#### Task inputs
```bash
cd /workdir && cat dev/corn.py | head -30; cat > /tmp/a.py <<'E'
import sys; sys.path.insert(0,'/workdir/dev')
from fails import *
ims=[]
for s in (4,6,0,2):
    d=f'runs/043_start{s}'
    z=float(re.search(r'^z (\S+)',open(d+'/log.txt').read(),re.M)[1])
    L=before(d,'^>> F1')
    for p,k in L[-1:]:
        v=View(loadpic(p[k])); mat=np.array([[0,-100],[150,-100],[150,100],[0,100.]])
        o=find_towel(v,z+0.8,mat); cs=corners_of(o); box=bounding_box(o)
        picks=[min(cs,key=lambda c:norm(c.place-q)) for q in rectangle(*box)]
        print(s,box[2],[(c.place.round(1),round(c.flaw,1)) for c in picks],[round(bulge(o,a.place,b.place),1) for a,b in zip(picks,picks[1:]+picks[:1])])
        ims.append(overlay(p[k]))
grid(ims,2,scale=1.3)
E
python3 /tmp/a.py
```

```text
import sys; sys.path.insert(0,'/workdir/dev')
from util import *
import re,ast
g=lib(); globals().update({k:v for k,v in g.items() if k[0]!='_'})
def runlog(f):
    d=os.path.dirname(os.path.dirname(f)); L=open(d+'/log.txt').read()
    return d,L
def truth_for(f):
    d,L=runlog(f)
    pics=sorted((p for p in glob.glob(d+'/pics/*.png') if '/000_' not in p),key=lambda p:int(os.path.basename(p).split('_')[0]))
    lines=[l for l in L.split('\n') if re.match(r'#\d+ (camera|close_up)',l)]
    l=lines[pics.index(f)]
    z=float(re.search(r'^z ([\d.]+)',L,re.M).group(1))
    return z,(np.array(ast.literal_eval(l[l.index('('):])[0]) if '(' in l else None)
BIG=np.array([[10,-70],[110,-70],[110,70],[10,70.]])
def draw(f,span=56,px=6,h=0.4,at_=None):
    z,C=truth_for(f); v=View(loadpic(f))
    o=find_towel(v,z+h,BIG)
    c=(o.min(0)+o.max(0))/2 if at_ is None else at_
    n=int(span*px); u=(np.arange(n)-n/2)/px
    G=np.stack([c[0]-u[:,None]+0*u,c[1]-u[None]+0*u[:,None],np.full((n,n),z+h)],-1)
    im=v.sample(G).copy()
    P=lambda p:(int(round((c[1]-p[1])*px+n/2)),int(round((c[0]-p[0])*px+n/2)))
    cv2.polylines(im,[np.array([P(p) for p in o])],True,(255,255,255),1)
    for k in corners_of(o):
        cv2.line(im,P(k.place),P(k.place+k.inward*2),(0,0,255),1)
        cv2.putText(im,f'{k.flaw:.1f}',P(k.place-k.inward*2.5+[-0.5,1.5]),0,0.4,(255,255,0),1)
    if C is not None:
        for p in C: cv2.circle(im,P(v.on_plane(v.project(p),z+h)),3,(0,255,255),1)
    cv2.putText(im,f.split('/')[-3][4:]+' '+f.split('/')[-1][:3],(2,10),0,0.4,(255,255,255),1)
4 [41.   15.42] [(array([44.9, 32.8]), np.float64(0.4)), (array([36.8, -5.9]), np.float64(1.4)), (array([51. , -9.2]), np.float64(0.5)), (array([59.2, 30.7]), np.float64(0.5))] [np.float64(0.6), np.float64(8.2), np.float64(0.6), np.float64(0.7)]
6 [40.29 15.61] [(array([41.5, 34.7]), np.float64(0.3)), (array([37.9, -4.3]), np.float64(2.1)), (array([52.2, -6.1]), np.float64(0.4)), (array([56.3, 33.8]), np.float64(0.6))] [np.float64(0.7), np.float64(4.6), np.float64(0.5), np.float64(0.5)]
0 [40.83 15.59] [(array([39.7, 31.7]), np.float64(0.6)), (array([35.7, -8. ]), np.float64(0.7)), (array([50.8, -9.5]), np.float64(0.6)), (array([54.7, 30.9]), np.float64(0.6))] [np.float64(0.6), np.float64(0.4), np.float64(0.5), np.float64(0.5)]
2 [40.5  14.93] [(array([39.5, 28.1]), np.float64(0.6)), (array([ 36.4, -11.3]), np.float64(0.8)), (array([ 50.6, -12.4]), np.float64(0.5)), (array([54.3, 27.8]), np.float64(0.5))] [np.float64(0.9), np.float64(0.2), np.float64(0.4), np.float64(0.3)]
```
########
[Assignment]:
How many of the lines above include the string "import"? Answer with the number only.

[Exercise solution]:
5